The water cans were empty. Desperately thirsty and overheated, the men could do no more than use their hands to bail seawater over themselves. The coolness of the ocean beckoned and couldn’t be answered, for the sharks circled. One shark, six or eight feet long, stalked the rafts without rest, day and night. The men became especially wary of him, and when he ventured too close, one of them would jab him with an oar.

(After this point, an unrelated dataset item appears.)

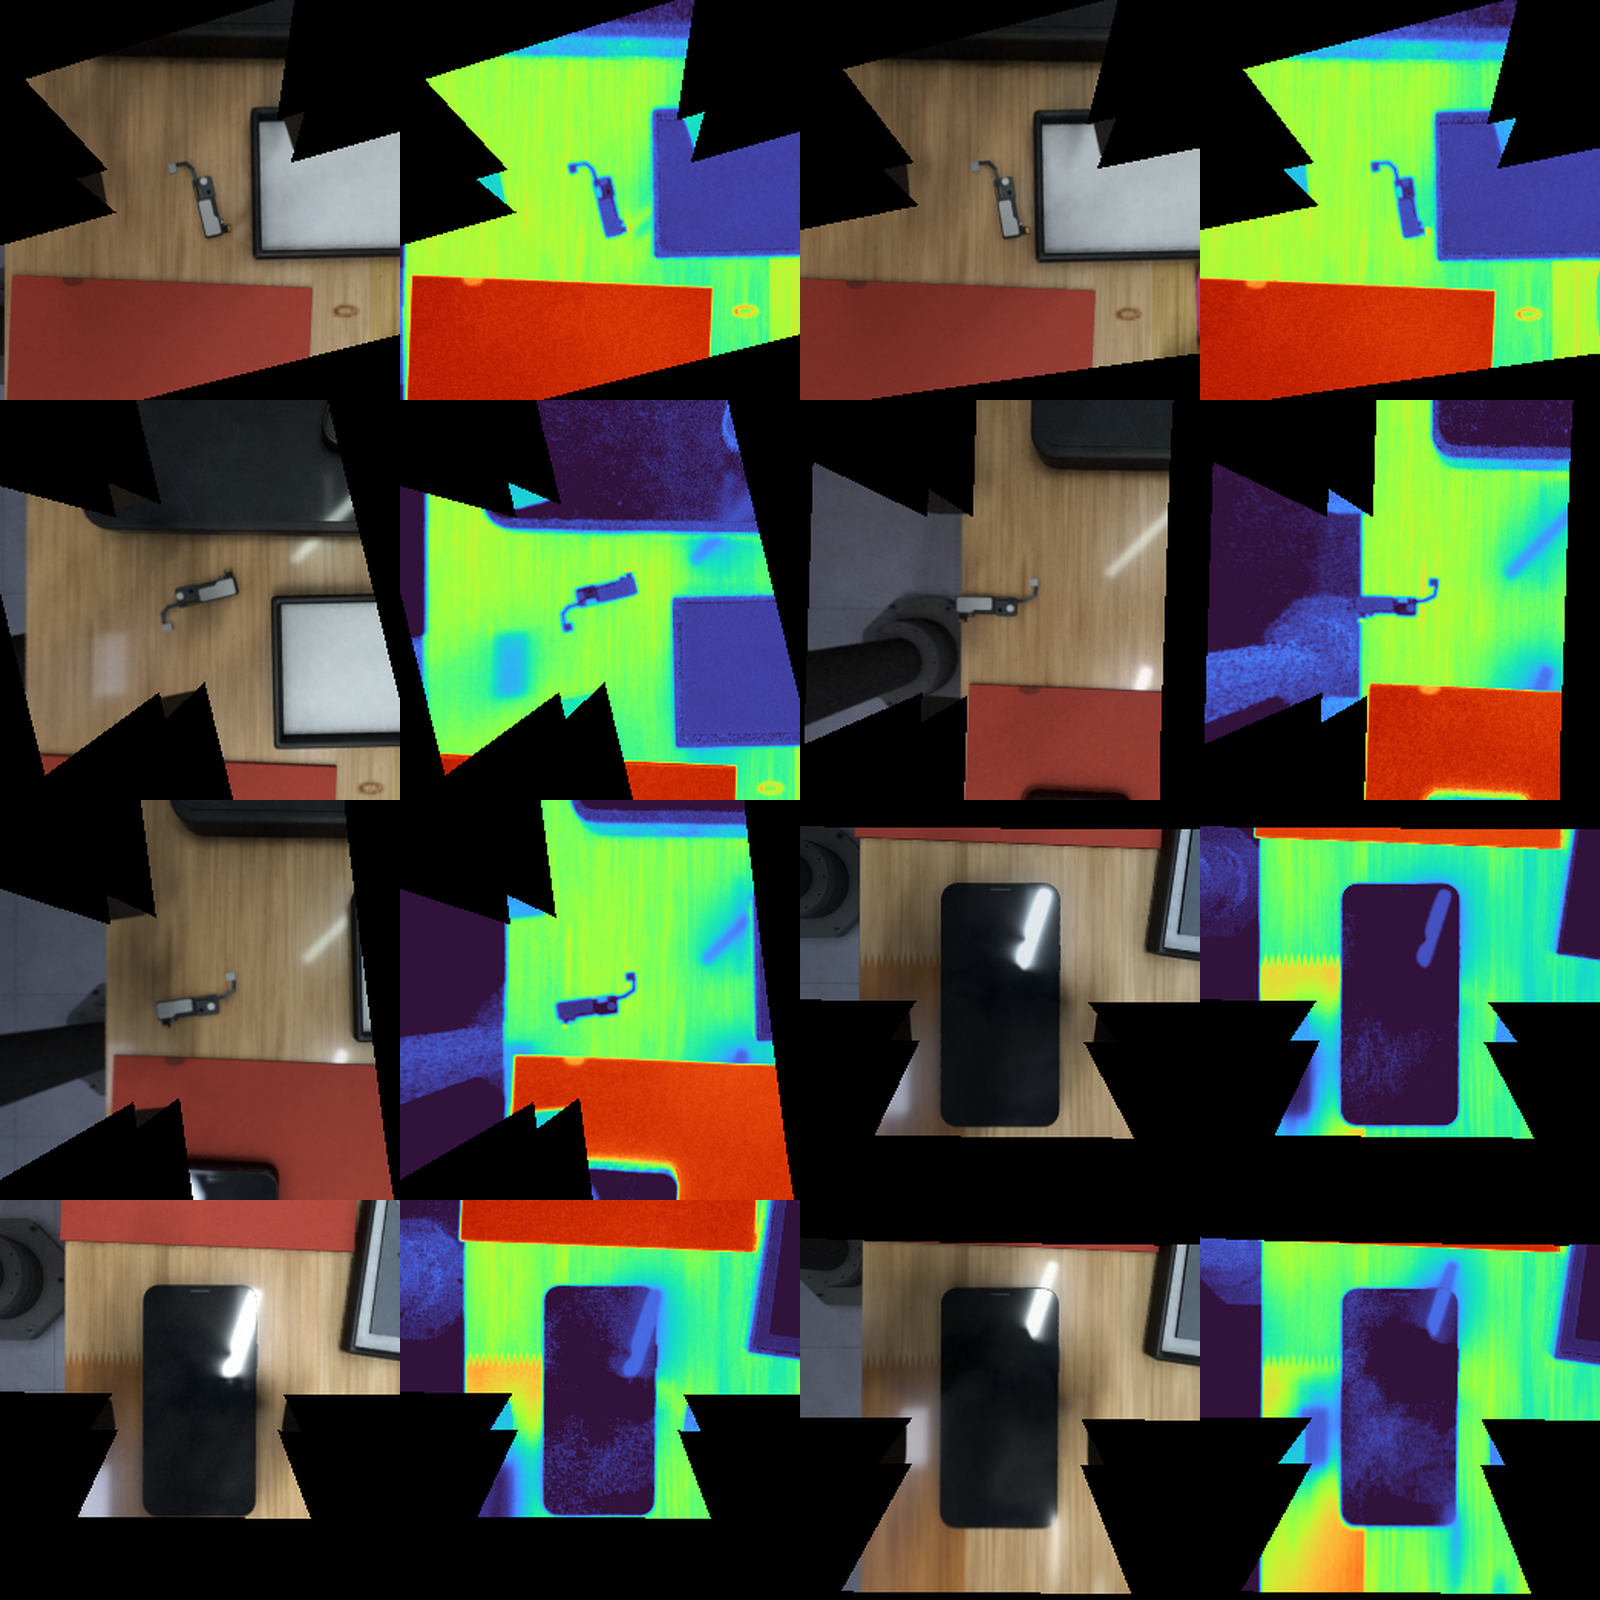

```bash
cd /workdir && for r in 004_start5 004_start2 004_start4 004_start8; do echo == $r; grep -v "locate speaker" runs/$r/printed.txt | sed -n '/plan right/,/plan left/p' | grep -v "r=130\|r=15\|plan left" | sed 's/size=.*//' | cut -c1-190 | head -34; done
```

On the third day without water, a smudge appeared on the horizon. It grew, darkened, billowed over the rafts, and lidded the sun. Down came the rain. The men threw back their heads, spilled their bodies back, spread their arms, and opened their mouths. The rain fell on their chests, lips, faces, tongues. It soothed their skin, washed the salt and sweat and fuel from their pores, slid down their throats, fed their bodies. It was a sensory explosion.
They knew it wouldn’t last. They had to find a way to save the water. The narrow water tins, opened to the downpour, caught virtually nothing. Louie, keeping his head tipped up and his mouth open, felt around the raft for something better. He dug into the raft pockets and pulled out one of the air pumps. It was sheathed in a canvas case about fourteen inches long, stitched down one side. He tore the seam open, spread the fabric to form a triangular bowl, and watched happily as the rain pooled on the fabric.
He had collected some two pints of water when a whitecap cracked into the raft, crested over, and slopped into the canvas, spoiling the water. Not only had the most productive part of the storm been wasted, but the canvas had to be rinsed in the rain before Louie could resume capturing water. Even when that was done, there was no way to avoid the next whitecap, because Louie couldn’t see them coming.
Louie tried a new technique. Instead of allowing large pools of water to gather, he began continuously sucking the captured water into his mouth, then spitting it in the cans. Once the cans were full, he kept harvesting the rain, giving one man a drink every thirty seconds or so. They tore open the second pump case to form another rain catcher. When the sun emerged, they found that the canvas cases also made excellent hats. They began rotations with them, two men in, one man out.
——
The men were ravenous. It was now clear that Mac’s binge on the chocolate, which had seemed only moderately worrisome at the time, was a catastrophe. Louie resented Mac, and Mac seemed to know it. Though Mac never spoke of it, Louie sensed that he was consumed with guilt over what he had done.
As hunger bleated inside them, the men experienced a classic symptom of starvation, the inability to direct their thoughts away from food. They stared into the ocean, undulating with edible creatures; but without bait, they couldn’t catch even a minnow. Occasionally, a bird passed, always out of reach. The men studied their shoes and wondered if they could eat the leather. They decided that they couldn’t.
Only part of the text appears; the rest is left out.